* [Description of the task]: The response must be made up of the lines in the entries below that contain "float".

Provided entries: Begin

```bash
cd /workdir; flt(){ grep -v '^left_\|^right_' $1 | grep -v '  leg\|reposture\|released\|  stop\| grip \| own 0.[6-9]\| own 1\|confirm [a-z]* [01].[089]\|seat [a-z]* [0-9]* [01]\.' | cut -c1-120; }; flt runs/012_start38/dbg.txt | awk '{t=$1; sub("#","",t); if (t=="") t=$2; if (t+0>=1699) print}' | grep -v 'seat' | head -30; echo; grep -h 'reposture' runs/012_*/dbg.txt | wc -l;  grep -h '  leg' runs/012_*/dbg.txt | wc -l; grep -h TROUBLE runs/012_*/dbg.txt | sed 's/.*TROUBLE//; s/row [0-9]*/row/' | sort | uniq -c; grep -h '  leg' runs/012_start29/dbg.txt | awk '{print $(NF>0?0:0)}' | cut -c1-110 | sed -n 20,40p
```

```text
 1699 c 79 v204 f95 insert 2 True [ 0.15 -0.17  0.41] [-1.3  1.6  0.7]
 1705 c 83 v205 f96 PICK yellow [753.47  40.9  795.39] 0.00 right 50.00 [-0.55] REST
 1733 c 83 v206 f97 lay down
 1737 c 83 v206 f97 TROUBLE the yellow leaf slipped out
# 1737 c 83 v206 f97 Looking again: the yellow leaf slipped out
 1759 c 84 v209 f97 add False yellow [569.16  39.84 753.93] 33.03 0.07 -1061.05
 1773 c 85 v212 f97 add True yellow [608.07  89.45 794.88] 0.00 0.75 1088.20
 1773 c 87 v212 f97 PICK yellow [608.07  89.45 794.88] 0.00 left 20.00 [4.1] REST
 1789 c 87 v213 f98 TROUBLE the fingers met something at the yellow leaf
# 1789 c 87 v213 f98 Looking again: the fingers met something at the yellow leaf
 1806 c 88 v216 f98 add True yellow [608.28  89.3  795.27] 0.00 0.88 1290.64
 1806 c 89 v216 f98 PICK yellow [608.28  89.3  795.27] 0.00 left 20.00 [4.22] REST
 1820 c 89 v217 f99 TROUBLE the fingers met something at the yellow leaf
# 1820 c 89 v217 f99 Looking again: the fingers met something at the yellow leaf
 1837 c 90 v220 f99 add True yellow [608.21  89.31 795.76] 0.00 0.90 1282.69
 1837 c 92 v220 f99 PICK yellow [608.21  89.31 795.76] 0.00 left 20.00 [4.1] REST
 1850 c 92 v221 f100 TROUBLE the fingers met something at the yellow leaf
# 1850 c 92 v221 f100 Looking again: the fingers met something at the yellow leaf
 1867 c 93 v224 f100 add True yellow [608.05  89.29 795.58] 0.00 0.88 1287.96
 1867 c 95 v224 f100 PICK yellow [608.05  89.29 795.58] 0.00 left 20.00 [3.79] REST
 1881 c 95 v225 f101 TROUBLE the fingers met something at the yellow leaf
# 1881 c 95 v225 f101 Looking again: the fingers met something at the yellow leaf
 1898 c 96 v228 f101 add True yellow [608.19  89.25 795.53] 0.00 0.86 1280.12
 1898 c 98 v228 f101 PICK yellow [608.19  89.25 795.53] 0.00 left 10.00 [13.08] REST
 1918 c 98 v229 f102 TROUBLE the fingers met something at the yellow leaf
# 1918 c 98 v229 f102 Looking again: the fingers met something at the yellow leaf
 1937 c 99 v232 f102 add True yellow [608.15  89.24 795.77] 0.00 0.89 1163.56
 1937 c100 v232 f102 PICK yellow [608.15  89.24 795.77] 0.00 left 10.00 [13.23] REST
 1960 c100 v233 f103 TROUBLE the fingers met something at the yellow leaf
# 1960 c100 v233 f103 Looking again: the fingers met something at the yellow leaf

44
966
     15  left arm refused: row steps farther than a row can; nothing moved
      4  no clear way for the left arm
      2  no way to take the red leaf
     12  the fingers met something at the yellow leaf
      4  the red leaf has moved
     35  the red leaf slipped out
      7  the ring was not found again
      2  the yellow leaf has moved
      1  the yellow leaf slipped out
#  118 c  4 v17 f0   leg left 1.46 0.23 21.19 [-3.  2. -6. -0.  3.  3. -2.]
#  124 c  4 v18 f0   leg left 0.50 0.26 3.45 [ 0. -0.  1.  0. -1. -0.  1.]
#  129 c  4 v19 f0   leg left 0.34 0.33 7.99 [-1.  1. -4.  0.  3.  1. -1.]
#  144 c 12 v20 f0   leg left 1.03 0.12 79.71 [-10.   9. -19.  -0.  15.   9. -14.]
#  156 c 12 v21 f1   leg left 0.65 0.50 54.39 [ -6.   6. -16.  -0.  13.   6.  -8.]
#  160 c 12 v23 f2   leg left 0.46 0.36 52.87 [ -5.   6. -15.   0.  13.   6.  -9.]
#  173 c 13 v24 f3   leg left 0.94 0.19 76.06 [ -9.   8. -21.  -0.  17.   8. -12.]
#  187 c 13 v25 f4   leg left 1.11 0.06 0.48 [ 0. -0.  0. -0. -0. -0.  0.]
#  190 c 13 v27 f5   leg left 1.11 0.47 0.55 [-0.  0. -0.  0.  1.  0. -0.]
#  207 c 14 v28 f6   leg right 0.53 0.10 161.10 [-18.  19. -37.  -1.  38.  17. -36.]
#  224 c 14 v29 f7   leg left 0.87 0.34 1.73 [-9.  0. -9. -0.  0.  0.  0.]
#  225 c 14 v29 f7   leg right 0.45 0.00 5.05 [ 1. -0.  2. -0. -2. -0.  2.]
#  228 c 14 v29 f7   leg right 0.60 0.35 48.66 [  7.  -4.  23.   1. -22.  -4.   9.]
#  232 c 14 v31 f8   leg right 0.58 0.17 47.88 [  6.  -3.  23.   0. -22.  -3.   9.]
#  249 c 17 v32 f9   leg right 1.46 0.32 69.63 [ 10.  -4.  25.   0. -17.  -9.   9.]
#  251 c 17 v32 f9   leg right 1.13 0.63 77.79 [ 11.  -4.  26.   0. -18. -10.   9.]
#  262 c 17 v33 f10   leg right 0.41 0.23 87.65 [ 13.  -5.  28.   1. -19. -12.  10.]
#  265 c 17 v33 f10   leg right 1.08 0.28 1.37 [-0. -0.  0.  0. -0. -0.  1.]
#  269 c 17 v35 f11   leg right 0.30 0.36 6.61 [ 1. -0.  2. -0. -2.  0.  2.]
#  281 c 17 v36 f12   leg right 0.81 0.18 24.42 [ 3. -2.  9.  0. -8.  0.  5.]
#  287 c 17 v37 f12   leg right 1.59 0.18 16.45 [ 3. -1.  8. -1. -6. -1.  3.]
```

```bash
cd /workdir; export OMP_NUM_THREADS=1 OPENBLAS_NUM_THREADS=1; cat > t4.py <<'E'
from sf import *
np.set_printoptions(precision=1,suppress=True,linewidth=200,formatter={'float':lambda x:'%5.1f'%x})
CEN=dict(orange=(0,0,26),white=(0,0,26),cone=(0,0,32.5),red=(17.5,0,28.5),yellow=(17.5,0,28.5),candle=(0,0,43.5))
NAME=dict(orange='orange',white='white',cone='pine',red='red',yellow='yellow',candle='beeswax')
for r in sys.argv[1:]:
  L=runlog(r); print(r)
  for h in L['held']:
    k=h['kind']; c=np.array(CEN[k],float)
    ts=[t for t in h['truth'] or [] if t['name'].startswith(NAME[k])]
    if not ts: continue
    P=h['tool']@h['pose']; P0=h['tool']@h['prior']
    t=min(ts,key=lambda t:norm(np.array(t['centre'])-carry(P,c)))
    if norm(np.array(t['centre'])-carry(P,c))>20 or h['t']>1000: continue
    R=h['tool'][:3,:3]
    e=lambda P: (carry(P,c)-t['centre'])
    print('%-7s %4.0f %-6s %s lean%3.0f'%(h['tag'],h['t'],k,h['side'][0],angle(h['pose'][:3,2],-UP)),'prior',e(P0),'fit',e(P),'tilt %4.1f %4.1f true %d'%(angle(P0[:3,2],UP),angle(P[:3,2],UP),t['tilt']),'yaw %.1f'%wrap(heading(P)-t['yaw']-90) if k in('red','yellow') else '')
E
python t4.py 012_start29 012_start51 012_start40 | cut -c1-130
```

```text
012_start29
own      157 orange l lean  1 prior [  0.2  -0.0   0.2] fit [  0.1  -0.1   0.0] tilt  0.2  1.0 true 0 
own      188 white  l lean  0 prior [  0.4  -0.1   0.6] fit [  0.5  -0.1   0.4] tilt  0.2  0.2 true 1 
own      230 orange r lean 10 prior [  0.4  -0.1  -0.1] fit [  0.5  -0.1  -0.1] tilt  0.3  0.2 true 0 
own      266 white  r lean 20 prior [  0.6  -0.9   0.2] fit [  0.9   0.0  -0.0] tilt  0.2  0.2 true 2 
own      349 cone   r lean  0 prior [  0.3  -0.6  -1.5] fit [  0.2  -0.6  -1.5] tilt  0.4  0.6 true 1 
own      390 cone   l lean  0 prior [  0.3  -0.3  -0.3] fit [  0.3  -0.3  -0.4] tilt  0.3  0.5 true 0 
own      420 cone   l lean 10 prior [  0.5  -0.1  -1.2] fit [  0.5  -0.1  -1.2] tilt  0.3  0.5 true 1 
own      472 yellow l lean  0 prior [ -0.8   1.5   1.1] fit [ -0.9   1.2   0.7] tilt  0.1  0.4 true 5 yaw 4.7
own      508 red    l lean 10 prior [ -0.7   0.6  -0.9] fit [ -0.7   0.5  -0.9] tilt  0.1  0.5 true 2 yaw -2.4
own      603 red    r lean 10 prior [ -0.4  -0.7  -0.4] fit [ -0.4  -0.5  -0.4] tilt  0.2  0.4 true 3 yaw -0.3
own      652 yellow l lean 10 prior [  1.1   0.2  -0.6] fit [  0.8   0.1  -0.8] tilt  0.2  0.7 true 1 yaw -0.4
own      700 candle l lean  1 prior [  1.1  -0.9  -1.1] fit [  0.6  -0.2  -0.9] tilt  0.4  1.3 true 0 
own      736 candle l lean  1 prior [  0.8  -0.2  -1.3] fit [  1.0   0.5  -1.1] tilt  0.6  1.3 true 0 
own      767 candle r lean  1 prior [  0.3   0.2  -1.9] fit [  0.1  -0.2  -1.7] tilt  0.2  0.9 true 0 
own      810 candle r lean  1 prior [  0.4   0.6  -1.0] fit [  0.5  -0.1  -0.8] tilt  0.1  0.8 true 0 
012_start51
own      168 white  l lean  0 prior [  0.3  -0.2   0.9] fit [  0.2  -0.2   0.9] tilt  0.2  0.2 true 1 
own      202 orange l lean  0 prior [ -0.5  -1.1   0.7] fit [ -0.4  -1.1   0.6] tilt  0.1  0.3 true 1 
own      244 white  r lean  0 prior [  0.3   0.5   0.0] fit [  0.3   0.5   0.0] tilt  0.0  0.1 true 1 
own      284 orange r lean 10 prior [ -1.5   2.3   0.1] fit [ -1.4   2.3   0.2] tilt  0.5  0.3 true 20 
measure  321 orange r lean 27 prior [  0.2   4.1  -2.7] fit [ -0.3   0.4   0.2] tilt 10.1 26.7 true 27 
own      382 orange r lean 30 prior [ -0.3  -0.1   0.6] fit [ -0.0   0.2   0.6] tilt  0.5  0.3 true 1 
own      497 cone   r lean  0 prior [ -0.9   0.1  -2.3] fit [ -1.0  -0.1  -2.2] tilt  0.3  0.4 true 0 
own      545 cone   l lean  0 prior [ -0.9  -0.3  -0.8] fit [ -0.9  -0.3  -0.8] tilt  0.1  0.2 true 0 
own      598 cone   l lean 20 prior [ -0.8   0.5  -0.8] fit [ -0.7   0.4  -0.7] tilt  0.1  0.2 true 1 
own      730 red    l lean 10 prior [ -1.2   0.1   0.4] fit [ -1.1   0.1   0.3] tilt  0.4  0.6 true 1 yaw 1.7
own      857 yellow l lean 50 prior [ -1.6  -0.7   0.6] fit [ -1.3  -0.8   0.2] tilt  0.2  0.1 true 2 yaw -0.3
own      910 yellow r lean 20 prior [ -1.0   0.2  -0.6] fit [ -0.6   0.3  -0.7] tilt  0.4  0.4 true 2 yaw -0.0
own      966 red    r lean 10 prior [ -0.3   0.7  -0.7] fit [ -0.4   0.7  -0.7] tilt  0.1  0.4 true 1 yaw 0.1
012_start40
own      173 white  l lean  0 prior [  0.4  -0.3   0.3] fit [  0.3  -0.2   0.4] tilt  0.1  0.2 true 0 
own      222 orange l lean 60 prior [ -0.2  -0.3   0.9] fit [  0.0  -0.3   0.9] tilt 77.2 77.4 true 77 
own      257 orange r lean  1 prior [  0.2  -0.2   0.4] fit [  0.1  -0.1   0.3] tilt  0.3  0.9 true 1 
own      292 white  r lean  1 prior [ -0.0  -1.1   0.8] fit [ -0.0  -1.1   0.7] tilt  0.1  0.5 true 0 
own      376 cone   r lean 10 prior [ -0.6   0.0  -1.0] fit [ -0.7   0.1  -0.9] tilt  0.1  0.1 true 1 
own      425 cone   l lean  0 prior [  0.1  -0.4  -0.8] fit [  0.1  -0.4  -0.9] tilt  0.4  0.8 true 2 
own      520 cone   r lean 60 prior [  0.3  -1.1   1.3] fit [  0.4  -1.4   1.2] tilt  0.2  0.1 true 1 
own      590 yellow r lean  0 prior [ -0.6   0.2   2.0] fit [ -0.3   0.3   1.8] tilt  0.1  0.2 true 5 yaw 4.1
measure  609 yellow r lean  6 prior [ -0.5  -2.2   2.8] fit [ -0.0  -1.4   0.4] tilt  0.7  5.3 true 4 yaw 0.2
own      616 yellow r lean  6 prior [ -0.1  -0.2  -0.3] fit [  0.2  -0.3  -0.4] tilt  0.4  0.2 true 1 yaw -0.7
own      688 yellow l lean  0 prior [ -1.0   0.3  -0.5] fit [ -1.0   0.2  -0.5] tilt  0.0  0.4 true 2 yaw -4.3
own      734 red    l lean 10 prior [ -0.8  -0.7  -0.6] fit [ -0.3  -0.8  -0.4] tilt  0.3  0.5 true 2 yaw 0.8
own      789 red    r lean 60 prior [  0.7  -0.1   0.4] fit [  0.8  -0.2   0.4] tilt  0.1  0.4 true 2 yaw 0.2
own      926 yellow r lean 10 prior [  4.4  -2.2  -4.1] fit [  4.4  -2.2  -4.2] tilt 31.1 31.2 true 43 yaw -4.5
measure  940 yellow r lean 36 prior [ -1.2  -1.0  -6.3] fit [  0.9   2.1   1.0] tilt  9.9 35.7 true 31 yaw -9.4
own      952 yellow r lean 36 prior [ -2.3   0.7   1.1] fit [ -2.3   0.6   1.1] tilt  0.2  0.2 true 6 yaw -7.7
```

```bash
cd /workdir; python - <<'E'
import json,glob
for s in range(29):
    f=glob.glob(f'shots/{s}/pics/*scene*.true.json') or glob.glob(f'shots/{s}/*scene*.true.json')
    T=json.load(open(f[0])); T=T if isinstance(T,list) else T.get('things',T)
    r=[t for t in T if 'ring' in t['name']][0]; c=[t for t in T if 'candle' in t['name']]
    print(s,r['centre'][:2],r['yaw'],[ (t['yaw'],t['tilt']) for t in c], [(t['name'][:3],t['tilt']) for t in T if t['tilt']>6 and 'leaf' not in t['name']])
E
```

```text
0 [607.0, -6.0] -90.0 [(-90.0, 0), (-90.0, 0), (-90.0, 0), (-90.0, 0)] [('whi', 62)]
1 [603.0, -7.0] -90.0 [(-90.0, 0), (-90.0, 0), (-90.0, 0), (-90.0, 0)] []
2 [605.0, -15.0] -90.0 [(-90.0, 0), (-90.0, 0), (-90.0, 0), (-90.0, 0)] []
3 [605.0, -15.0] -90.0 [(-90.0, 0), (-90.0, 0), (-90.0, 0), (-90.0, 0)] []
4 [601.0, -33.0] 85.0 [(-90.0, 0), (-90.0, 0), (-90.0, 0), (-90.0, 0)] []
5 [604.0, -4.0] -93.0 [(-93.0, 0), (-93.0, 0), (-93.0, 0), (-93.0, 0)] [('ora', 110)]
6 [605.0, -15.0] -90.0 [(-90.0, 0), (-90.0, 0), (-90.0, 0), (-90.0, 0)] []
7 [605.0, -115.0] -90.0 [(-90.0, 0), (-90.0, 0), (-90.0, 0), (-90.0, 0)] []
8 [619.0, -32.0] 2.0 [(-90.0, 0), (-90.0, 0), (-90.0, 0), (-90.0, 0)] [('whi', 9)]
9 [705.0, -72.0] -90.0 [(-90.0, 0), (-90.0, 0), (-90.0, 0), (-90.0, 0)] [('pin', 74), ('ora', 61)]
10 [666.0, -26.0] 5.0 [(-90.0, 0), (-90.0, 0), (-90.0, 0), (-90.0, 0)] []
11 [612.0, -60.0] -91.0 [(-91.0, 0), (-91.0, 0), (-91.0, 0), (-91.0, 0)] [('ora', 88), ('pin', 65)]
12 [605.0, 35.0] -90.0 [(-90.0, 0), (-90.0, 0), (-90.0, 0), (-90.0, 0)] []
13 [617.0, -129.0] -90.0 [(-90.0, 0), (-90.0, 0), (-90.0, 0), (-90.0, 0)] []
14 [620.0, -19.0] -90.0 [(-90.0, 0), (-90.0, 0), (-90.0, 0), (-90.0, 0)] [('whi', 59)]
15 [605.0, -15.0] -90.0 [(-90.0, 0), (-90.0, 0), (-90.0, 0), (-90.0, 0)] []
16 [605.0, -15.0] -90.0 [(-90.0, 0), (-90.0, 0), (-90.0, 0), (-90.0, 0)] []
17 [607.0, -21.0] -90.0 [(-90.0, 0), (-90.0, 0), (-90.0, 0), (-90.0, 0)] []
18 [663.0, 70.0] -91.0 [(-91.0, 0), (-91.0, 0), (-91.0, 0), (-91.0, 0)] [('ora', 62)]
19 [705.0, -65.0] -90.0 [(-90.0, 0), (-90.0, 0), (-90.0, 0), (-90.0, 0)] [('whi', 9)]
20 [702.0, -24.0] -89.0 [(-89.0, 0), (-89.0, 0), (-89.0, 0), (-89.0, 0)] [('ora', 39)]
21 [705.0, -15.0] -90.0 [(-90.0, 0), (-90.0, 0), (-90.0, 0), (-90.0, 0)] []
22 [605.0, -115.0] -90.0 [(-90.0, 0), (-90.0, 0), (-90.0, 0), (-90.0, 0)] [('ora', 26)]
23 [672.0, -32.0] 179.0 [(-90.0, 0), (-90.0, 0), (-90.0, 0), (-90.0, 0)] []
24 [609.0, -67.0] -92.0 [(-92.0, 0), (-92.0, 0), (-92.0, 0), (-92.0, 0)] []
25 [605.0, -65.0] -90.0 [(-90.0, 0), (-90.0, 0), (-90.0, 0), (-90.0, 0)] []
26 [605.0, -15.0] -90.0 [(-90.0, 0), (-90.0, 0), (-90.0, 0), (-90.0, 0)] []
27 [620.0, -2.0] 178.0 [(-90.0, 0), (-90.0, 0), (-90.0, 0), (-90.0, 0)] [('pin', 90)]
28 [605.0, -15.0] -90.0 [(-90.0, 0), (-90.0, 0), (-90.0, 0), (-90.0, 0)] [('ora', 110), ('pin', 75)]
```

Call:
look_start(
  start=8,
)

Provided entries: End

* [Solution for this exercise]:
np.set_printoptions(precision=1,suppress=True,linewidth=200,formatter={'float':lambda x:'%5.1f'%x})
    k=h['kind']; c=np.array(CEN[k],float)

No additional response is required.